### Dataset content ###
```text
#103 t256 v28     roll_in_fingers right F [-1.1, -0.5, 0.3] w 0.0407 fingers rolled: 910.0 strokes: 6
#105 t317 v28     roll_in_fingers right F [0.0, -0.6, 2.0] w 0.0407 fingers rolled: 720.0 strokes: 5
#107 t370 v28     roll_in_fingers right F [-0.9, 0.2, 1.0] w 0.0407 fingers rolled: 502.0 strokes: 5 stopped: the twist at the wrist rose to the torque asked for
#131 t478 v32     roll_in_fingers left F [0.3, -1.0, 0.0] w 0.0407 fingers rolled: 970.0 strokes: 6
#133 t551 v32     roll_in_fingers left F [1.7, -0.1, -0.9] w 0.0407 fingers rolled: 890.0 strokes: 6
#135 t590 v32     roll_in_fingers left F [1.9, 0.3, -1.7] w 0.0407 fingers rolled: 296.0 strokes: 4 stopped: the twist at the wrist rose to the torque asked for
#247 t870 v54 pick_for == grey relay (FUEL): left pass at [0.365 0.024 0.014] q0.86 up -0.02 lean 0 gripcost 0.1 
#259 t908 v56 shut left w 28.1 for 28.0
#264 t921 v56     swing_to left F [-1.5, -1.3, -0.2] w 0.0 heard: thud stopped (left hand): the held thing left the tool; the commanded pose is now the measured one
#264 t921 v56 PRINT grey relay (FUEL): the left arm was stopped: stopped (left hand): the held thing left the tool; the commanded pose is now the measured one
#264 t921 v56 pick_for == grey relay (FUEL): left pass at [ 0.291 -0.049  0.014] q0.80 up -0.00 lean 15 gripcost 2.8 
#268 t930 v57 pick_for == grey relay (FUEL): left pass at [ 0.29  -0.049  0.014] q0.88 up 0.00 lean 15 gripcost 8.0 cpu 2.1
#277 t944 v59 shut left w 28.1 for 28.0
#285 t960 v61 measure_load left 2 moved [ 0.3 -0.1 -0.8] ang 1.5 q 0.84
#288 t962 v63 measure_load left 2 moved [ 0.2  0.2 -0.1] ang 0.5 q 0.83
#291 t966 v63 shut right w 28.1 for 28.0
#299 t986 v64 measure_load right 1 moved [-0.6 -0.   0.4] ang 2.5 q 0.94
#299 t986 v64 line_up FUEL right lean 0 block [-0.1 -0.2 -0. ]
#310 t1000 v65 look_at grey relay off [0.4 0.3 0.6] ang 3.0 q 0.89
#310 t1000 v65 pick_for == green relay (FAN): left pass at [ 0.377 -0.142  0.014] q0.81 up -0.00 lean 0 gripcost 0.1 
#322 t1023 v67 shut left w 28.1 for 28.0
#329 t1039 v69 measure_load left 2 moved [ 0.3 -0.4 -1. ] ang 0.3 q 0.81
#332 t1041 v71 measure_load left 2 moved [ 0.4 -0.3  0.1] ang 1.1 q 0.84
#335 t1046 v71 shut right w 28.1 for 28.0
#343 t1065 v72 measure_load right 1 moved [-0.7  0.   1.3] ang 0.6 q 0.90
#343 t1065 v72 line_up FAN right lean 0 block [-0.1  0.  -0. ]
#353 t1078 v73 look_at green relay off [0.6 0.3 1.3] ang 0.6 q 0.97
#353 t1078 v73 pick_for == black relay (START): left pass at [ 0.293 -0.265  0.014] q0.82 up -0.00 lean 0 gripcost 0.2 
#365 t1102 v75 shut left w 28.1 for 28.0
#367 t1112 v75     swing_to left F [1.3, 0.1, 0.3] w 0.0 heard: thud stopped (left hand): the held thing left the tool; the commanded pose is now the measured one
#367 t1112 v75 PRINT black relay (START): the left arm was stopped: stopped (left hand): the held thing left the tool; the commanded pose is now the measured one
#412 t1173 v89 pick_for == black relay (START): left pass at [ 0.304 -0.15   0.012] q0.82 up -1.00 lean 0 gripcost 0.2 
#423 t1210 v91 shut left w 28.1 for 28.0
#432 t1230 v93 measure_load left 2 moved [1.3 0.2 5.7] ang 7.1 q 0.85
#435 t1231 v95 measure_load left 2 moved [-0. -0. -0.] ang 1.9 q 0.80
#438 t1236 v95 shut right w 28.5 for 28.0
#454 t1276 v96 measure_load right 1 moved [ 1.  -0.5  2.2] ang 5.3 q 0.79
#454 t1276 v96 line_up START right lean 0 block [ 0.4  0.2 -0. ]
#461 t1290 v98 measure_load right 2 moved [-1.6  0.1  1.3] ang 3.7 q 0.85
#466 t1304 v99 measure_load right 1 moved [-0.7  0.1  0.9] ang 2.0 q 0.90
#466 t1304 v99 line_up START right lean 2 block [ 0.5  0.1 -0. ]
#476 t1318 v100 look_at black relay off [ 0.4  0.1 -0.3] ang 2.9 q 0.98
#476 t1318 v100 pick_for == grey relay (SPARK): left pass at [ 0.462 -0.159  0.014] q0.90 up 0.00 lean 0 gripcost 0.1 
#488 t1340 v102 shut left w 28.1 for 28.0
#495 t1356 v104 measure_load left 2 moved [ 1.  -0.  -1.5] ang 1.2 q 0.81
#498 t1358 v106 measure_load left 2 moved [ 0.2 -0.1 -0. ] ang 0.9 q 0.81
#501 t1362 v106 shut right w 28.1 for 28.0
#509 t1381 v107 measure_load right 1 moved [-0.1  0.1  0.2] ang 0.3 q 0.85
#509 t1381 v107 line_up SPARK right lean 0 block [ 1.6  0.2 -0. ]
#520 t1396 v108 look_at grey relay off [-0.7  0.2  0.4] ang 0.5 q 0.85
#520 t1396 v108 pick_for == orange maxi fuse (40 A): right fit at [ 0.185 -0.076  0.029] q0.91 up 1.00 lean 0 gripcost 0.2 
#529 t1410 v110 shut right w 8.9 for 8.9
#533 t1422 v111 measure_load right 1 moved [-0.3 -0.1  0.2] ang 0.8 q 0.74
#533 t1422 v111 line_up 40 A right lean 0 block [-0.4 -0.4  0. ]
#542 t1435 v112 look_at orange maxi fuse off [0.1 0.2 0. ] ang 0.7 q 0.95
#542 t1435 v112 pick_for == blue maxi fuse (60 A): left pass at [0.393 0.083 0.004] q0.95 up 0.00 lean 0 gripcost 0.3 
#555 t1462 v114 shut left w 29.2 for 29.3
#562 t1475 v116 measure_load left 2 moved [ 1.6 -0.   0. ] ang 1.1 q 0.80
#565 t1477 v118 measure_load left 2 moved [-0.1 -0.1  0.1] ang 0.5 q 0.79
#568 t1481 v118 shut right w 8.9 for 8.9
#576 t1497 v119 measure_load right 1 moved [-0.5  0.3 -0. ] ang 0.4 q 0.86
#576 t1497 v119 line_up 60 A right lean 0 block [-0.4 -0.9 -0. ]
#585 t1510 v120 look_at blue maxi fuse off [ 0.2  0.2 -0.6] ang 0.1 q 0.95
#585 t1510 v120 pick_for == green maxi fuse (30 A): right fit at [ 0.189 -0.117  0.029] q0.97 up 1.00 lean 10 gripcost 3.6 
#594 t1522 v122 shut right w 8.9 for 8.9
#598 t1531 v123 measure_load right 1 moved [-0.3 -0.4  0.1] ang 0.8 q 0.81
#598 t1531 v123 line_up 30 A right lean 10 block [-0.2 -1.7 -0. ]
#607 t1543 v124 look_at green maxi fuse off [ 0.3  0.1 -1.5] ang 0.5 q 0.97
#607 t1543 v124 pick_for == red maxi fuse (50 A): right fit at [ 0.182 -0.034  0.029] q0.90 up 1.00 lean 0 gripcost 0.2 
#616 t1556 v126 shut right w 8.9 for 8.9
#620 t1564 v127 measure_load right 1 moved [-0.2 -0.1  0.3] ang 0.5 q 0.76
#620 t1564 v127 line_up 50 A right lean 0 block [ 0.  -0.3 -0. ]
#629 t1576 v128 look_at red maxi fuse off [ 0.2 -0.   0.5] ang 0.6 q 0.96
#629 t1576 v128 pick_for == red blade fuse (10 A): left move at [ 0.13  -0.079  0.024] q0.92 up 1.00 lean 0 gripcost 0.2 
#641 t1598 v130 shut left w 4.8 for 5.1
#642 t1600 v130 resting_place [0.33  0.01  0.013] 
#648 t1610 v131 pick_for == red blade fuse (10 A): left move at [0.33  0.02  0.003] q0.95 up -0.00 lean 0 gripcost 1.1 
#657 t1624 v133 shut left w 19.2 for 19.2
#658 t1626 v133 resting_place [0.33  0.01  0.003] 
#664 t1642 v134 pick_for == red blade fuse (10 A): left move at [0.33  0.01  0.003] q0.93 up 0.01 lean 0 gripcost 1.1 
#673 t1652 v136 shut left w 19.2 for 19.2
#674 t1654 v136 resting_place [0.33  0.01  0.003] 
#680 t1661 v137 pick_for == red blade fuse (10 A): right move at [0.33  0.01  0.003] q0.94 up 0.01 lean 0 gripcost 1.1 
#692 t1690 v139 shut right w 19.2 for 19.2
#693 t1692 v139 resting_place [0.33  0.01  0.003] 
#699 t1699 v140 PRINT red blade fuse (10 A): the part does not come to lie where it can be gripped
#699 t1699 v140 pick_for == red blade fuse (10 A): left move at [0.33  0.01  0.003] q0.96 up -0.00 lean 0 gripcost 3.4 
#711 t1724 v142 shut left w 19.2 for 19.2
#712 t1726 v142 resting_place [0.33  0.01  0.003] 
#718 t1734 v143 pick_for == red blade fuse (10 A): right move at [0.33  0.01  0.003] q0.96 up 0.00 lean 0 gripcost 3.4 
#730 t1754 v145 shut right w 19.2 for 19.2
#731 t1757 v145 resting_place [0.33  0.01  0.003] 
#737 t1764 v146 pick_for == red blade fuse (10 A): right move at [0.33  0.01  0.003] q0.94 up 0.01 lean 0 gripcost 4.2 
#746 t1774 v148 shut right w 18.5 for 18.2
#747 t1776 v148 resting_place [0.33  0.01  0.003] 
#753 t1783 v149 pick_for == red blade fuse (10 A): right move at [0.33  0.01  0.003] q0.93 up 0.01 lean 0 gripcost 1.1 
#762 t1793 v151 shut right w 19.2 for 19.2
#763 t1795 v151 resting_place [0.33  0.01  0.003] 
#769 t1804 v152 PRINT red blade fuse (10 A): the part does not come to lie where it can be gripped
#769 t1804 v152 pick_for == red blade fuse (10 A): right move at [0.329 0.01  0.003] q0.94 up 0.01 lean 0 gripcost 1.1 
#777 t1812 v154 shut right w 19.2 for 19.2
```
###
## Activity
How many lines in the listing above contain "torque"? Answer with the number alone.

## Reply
2